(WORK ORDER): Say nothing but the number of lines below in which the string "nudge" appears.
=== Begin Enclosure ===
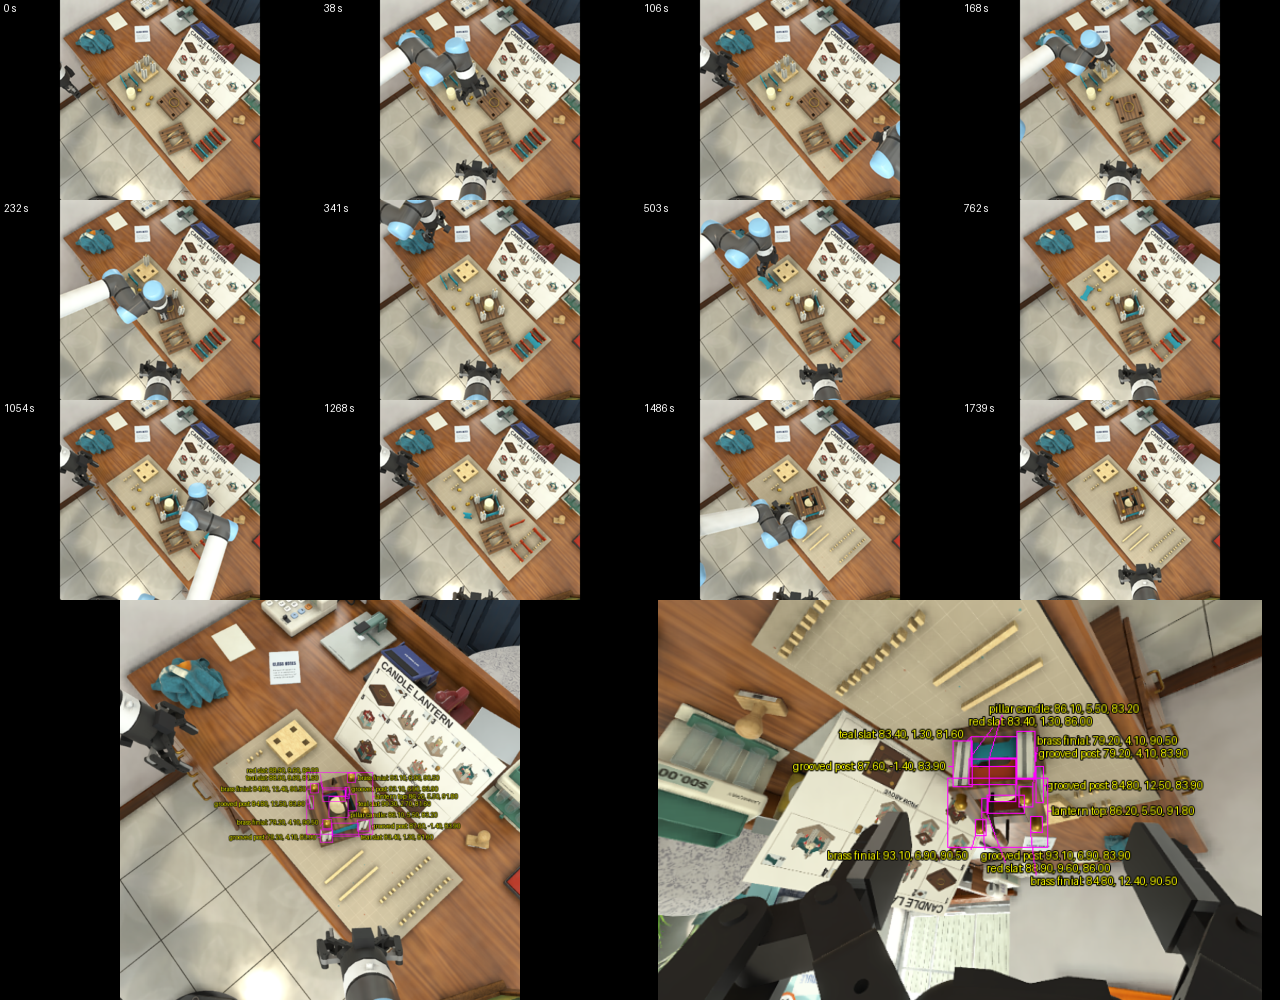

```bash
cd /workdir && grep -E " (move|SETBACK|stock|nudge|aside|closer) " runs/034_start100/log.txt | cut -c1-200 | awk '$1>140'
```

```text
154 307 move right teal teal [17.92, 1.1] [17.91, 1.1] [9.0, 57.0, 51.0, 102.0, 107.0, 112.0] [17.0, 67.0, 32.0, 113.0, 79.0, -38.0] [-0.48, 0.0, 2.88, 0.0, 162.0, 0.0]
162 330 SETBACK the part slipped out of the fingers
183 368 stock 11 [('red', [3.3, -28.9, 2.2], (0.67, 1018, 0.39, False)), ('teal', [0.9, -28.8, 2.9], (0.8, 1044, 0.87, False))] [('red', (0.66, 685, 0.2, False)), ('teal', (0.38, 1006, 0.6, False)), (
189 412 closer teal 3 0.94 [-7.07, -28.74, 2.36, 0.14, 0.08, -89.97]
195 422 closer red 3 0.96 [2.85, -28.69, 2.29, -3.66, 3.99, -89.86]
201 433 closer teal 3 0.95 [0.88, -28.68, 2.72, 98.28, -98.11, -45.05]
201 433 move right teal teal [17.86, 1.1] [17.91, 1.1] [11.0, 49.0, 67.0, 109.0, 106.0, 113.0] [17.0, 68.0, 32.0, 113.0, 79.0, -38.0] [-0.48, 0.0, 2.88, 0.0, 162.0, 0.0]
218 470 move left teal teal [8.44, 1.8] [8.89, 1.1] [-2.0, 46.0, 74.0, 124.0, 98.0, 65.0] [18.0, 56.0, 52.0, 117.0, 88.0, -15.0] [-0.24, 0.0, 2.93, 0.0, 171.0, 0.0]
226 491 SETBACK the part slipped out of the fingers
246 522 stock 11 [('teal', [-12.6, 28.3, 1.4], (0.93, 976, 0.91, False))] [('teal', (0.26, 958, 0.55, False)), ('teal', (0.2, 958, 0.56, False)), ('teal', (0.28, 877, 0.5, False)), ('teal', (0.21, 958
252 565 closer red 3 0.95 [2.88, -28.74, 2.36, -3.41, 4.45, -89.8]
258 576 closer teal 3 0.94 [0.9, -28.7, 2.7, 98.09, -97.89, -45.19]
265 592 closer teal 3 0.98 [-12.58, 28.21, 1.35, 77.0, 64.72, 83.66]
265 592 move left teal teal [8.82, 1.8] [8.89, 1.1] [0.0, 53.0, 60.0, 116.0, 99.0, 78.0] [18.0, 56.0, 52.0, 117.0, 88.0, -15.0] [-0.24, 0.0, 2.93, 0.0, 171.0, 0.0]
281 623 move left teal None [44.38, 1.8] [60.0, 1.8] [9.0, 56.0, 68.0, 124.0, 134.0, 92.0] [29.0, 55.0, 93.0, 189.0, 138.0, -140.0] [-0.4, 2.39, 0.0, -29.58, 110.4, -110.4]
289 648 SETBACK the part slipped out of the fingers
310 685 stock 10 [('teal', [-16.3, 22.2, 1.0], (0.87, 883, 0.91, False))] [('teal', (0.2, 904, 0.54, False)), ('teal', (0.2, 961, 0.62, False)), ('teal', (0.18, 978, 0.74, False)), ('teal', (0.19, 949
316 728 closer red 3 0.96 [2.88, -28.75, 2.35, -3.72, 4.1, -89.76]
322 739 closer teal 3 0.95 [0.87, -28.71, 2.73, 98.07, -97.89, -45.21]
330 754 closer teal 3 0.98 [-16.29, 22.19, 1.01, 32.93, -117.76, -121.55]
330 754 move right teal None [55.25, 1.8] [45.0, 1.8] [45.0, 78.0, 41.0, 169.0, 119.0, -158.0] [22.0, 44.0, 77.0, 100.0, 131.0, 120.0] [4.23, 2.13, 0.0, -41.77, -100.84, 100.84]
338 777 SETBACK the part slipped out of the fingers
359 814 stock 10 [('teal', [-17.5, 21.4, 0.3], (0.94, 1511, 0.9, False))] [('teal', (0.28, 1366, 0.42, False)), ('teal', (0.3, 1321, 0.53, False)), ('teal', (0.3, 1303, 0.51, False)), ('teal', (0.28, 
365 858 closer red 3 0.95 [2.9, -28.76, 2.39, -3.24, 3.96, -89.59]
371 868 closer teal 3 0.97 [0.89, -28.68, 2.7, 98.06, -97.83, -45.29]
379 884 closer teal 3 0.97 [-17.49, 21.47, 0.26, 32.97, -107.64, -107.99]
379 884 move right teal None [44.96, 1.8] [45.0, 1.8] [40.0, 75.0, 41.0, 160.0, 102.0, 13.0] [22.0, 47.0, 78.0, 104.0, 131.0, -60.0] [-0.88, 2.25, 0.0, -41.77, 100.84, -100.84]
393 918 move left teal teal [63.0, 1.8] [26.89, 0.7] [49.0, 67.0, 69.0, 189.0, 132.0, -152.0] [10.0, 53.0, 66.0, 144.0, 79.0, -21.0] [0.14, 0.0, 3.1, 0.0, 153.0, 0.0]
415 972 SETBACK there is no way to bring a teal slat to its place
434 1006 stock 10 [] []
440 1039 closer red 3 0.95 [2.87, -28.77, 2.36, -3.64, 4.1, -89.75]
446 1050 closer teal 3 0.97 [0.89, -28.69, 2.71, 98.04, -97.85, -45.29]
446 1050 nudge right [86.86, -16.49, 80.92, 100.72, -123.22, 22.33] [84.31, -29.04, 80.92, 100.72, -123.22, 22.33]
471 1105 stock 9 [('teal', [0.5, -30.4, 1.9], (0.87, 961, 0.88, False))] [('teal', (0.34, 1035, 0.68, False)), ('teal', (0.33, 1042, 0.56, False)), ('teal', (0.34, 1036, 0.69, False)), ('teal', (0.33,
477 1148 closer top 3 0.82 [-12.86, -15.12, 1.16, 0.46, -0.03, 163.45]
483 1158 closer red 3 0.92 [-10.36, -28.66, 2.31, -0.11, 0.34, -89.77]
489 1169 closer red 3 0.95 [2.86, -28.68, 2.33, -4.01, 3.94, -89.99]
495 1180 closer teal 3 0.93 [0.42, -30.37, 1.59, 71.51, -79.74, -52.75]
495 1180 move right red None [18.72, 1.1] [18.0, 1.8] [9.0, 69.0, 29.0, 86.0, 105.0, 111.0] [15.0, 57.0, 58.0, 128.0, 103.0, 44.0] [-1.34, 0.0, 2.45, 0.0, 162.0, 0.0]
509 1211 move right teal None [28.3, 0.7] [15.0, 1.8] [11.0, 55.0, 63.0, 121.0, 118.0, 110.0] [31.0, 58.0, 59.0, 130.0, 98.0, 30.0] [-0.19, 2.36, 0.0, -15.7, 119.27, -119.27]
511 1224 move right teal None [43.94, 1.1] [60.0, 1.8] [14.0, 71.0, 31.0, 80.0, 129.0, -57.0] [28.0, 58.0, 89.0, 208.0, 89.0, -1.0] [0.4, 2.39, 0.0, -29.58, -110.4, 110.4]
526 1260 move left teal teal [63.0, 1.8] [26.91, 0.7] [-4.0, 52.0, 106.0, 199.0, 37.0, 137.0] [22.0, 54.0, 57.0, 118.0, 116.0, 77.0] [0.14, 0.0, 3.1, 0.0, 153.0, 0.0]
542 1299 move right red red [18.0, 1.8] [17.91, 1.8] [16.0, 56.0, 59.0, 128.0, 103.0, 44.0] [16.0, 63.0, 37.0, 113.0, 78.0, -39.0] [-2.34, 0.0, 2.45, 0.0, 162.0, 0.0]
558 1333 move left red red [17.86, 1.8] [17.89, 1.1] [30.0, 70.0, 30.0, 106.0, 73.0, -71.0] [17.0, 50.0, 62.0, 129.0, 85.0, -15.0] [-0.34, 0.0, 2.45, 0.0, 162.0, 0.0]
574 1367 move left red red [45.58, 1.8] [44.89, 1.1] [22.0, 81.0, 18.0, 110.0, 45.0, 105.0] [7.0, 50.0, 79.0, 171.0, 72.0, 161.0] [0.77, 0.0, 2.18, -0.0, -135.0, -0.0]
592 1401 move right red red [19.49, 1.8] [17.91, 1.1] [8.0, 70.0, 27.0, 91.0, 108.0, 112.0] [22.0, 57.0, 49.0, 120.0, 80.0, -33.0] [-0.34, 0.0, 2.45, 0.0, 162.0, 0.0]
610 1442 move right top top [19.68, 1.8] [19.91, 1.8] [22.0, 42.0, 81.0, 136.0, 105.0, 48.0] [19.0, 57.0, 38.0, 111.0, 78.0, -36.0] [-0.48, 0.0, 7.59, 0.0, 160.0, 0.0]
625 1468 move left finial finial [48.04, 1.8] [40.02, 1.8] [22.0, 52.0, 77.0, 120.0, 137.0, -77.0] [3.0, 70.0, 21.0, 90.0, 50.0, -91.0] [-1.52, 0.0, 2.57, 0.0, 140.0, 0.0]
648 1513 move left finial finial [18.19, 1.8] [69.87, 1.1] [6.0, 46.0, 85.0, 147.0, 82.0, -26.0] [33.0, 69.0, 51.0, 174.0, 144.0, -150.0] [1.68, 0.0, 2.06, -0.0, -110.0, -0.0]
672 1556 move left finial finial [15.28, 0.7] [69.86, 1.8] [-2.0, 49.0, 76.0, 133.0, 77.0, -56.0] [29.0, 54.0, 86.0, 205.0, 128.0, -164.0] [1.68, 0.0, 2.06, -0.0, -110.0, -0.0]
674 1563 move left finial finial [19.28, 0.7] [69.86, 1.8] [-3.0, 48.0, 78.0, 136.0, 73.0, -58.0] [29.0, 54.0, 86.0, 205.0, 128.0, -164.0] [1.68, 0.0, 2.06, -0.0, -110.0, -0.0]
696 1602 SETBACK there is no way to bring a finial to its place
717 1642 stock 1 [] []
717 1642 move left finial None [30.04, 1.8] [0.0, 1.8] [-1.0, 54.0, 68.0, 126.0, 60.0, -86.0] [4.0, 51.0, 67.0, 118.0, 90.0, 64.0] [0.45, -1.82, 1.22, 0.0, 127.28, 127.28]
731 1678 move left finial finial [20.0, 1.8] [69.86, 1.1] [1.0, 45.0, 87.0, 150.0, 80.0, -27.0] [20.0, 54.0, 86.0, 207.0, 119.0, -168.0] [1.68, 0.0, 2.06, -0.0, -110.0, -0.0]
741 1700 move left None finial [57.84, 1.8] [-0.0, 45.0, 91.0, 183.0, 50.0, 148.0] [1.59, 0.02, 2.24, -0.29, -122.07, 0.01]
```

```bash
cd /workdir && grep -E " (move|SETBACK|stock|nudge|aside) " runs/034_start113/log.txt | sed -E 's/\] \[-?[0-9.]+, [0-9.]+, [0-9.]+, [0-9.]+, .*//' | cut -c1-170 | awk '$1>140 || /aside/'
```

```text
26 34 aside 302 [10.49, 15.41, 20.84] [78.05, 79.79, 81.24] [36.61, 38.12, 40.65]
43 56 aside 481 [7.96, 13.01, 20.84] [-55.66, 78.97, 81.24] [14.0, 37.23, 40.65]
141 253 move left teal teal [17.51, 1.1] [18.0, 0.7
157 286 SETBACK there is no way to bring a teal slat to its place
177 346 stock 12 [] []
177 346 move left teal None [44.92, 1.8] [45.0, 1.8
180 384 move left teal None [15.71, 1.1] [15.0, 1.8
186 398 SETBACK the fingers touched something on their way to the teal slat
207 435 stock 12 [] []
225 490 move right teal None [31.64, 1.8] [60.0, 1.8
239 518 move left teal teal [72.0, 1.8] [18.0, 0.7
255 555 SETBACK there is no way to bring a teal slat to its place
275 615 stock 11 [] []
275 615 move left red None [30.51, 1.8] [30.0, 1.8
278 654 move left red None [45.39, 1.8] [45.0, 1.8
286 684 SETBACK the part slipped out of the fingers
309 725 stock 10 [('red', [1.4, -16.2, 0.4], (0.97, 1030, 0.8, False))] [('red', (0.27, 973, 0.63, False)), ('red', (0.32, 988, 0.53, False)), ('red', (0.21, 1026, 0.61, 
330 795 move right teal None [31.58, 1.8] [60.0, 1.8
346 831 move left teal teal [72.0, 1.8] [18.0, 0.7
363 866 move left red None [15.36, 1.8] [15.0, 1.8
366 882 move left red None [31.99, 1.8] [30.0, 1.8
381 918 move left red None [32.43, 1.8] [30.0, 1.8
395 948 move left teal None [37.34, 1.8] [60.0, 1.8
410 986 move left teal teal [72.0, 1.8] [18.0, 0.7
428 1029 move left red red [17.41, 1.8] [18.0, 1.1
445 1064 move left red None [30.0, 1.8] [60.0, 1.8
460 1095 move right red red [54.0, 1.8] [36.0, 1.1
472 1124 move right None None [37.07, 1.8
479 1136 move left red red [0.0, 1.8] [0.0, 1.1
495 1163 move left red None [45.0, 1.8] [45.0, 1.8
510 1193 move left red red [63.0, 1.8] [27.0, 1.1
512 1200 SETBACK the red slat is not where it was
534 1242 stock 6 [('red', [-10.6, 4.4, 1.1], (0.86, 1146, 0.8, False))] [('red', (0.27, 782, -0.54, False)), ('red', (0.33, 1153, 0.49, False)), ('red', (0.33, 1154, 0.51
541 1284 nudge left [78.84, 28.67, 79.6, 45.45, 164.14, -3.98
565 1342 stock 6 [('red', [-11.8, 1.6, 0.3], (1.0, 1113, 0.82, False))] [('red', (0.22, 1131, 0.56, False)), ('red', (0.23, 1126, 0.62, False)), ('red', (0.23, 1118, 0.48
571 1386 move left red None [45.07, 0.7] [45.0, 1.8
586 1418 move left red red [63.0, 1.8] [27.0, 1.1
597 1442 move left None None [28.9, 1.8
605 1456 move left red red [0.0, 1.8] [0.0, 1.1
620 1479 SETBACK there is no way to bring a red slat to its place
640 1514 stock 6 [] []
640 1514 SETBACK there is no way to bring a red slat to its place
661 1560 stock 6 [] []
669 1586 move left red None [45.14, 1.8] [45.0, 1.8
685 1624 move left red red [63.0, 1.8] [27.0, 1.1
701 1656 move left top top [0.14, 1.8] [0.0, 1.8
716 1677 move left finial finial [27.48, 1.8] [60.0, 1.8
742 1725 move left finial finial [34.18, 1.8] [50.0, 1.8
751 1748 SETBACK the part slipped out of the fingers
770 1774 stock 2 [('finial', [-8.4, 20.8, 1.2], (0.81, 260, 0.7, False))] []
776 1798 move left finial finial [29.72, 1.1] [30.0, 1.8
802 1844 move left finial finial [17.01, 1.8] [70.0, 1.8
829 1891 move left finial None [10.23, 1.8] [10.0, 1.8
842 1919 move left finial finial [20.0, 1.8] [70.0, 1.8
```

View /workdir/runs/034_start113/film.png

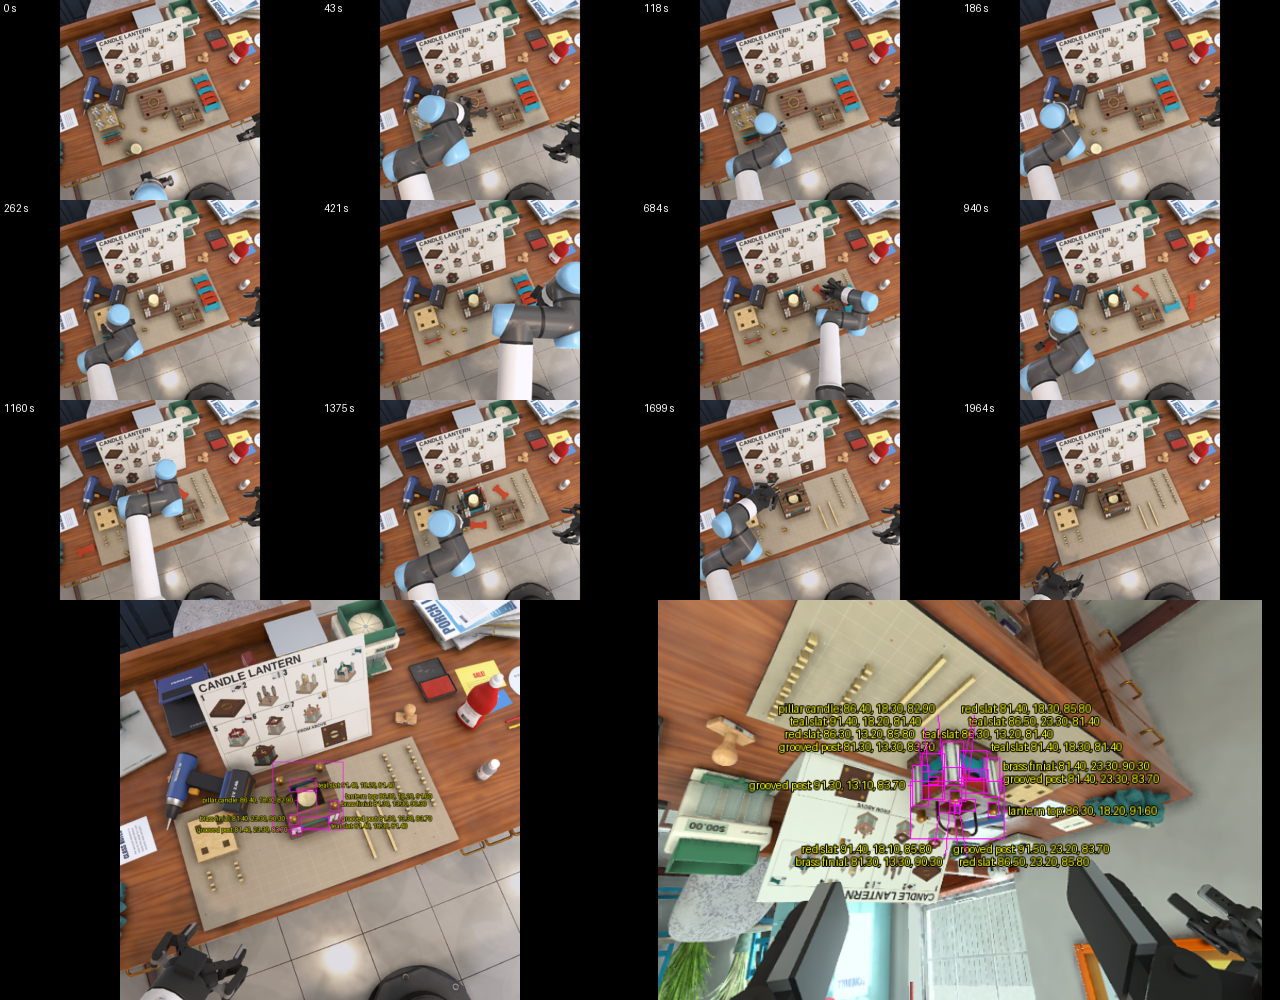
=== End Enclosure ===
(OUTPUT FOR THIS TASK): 4